- Directed by: Max Ophüls
- Written by: Hans Wilhelm; Jean Jacot; André-Paul Antoine; Curt Alexander; Hans Jacoby; Max Kolpé; Max Ophüls;
- Produced by: Gregor Rabinovitch
- Starring: Edwige Feuillère; George Rigaud; Daniel Lecourtois;
- Cinematography: Eugen Schüfftan
- Edited by: Jean Sacha; Bernard Séjourné;
- Music by: Allan Gray
- Production company: Ciné-Alliance
- Distributed by: Heraut Film
- Release dates: December 1939 (Algiers); 22 March 1940 (France);
- Running time: 82 minutes
- Country: France
- Language: French

= There's No Tomorrow (film) =

1939 film

There's No Tomorrow (French: Sans lendemain) is a 1939 French drama film directed by Max Ophüls and starring Edwige Feuillère, George Rigaud and Daniel Lecourtois.

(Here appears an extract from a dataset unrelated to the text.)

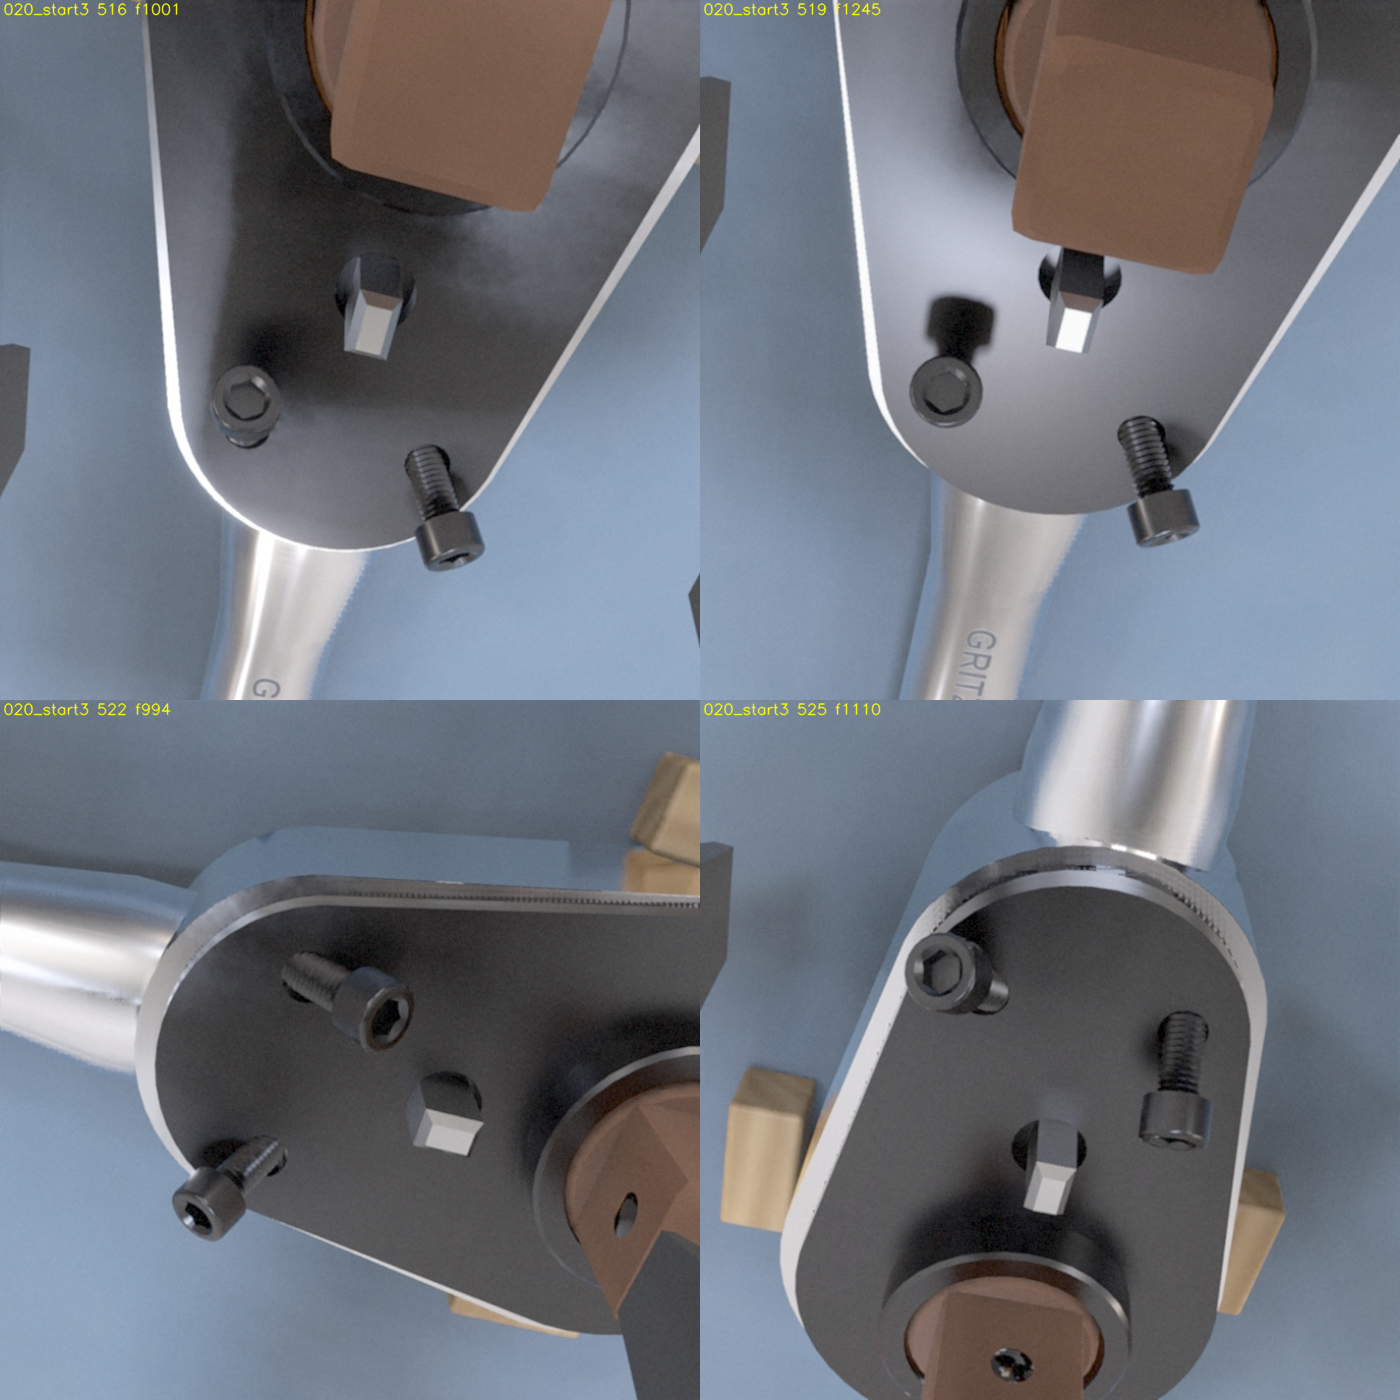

A number of those employed on the film were exiles from Nazi Germany. It was shot at the Joinville Studios in Paris. The film's sets were designed by the art directors Max Douy and Eugène Lourié. It premiered in Algiers in December 1939 before going on general release across France in March 1940.

==Synopsis==
In order to support her young son, a woman becomes a dancer in a striptease cabaret act.

==Cast==
- Edwige Feuillère as Evelyn (Babs) Morin
- George Rigaud as Dr. Georges Brandon
- Daniel Lecourtois as Dr. Armand Péreux
- Mady Berry as Mme. Midu, concierge
- Michel François as Pierre, Evelyn's son
- Georges Lannes as Paul Mazuraud
- André Gabriello as Mario
- Pauline Carton as La bonne Ernestine
- Paul Azaïs as Henri
- Jacques Erwin as Hermann
- Louis Florencie as Drunk client
- Geo Forster a sUn danseur
- Jane Marken as Mme Béchu
- Léon Roger-Maxime as Le second de Mazuraud
- René Worms as Un habitué

== Bibliography ==
- Williams, Alan L. Republic of Images: A History of French Filmmaking. Harvard University Press, 1992.